Und so kam es auch. Als sie links in den Stöppelsbach und gleich danach in die Weststraße einbogen, waren die ersten Tropfen auf der Frontscheibe des A5 zu sehen. „Beste Voraussetzungen für eventuelles Klinkenputzen“, lachte Corinna bitter. Aber als Wittgensteinerin war sie solches Wetter gewohnt. Und bei einer Temperatur von 22 Grad war das für hiesige Verhältnisse fast als subtropisch zu bezeichnen. „Wittjesteena Sürrelwäära“ war deutlich schlimmer.
Dann schien der Himmel förmlich zu platzen. Corinna hielt rechts an, stellte den Motor ab und den Funk etwas lauter. Der Regen prasselte heftig auf‘s Autodach.

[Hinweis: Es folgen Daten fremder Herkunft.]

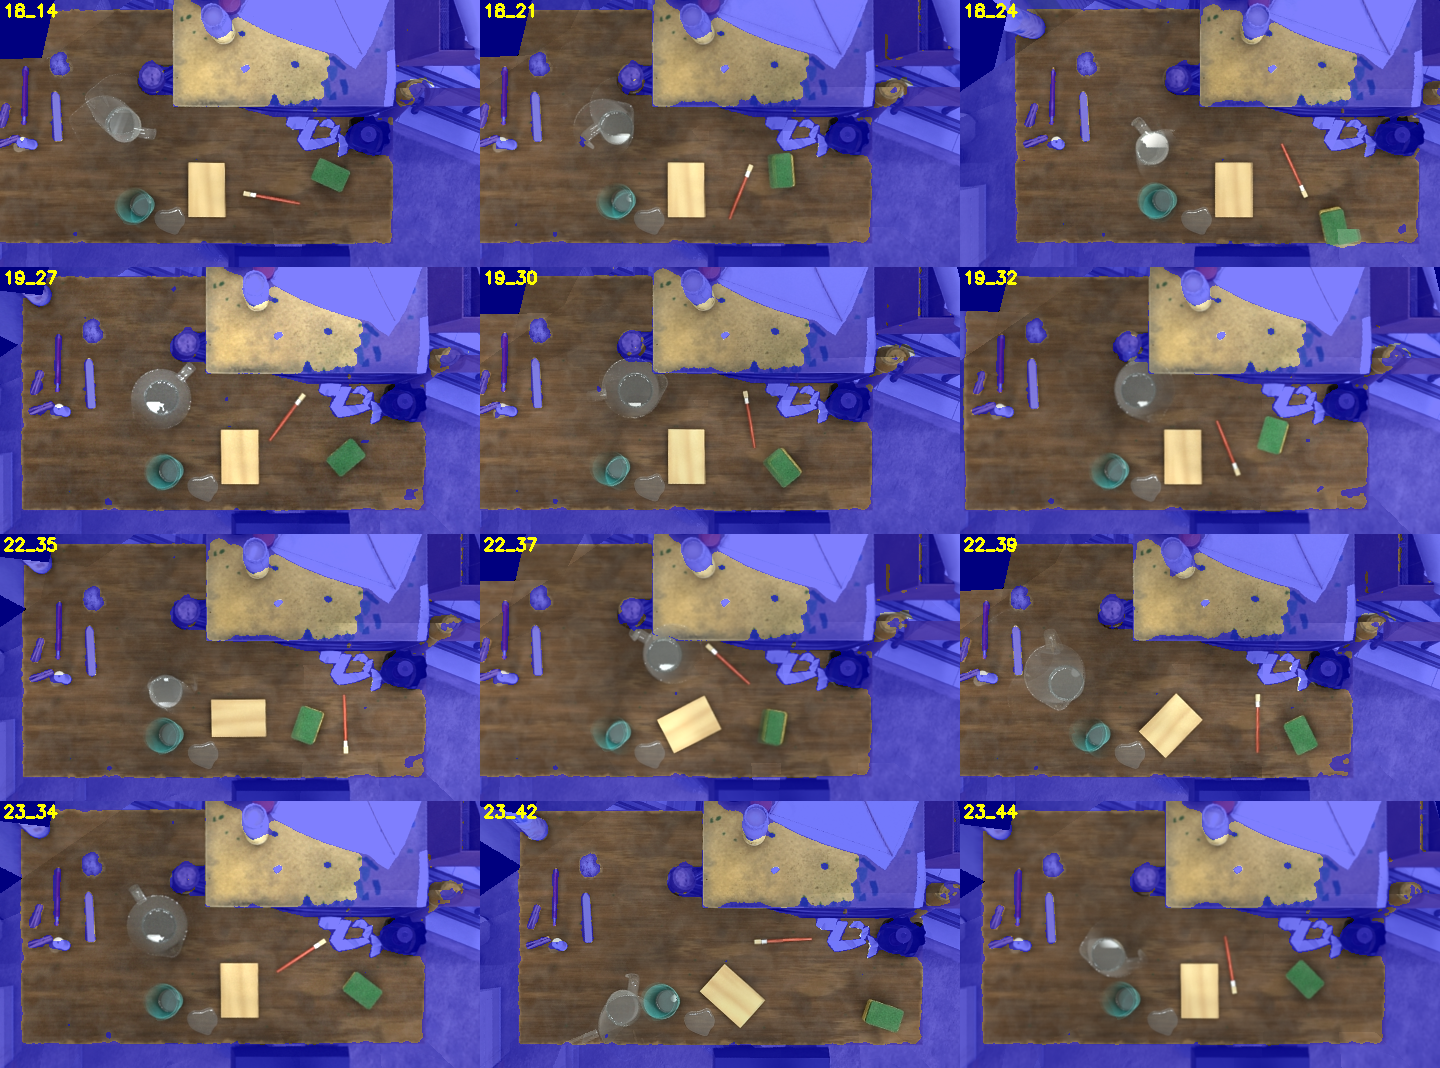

„Solches Wetter hätten wir im Sommer öfter mal gebraucht. Jetzt ist‘s schon fast zu spät. Höchstens die Rasenbesitzer haben noch was davon.“ In ihr kam das Mädchen vom Lande durch. Ihre Eltern hatten noch immer ein paar Kühe im Stall stehen und betrieben einen kleinen Hofladen. In dem gab es in erster Linie hausgemachten Käse. Christa, ihre Mutter, hatte viele Lehrgänge besucht, um überhaupt eine Lizenz für die Erzeugung und den Verkauf zu bekommen. Und einen Haufen Umbauten hatte es daheim gegeben, um das Wagnis „Käseküche und Hofladen“ angehen zu können.